David McAdam

Personal information
- Full name: David Frederick McAdam
- Date of birth: 3 April 1923
- Place of birth: Hereford, England
- Date of death: 18 April 2017 (aged 94)
- Height: 1.76 m (5 ft 9+1⁄2 in)
- Position: Wing-half

Senior career*
- Years: Team / Apps / (Gls)
- Stapenhill Working Men's Club
- 1948–1950: Leeds United / 24 / (0)
- 1950–1951: Wrexham / 10 / (0)
- Burton Albion
- Matlock Town

= David McAdam =

English footballer

David Frederick McAdam (3 April 1923 – 18 April 2017) was an English footballer who made appearances in the English Football League for Leeds United and Wrexham.

==Career==

McAdam played for non-league Stapenhill Working Men's Club after being on the books of Aston Villa as an amateur.

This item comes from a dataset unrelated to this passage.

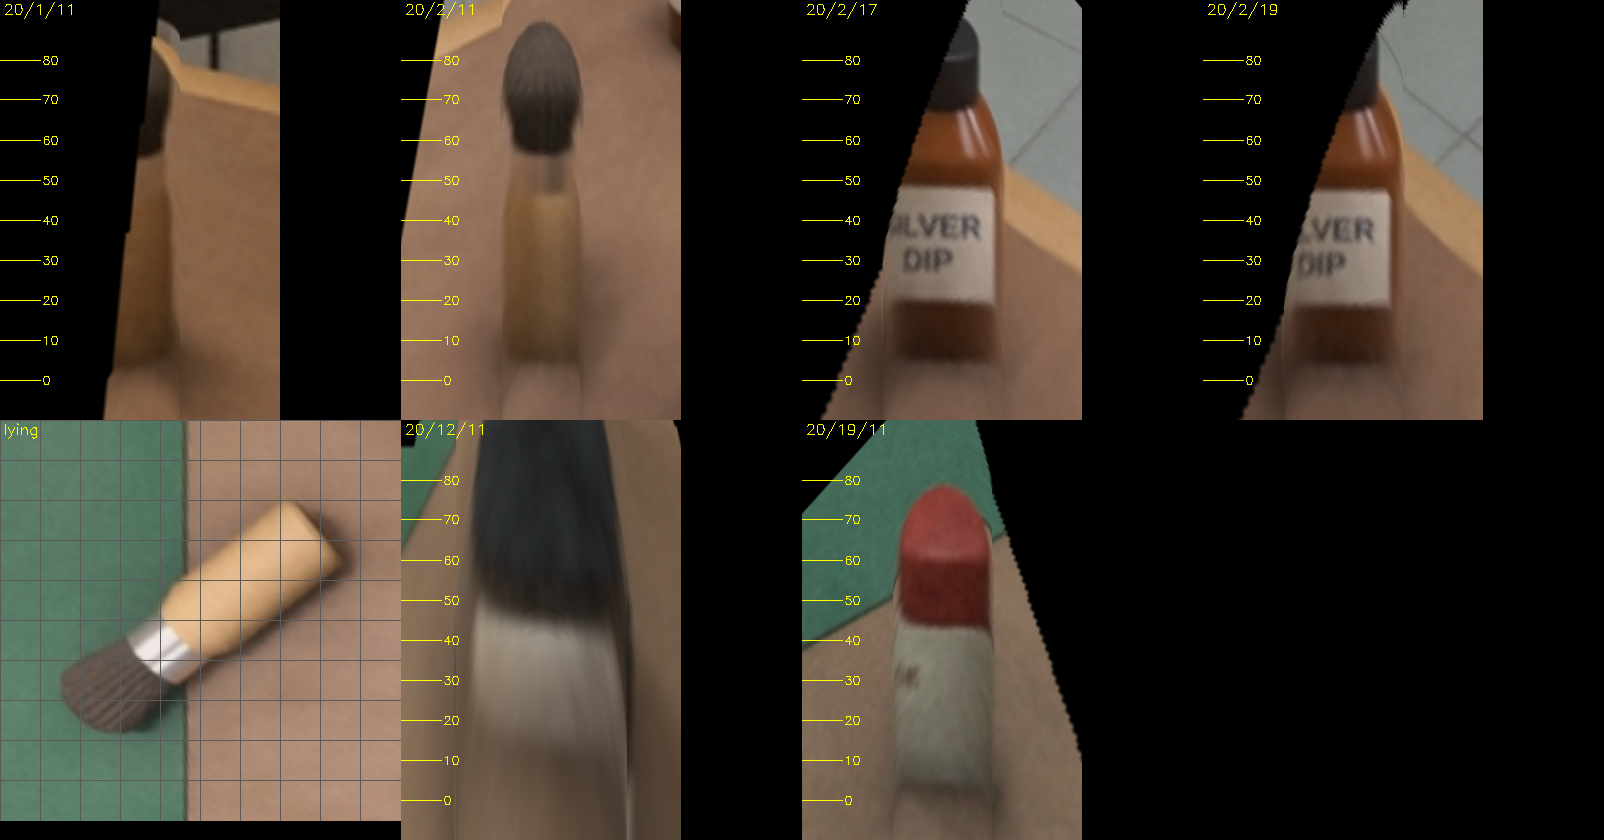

He would be recruited by Leeds United manager Frank Buckley in 1948 as he strove to rebuild the team post-war.

McAdam would start strongly, playing 20 consecutive games for Leeds United before suffering a cartilage injury in a match against Blackburn Rovers on 29 January 1949 which ruled him out of the rest of the 1948–49 season.

However post-injury, he lost his first team place and moved to Wrexham in 1950, where he spent a season and made 10 appearances.

After Wrexham he would spend a total of 14 years in non-league football, spending a decade at Burton Albion and 4 years at Matlock Town.

==Death==
McAdam died on 18 April 2017 at the age of 94 after years spent in a nursing home.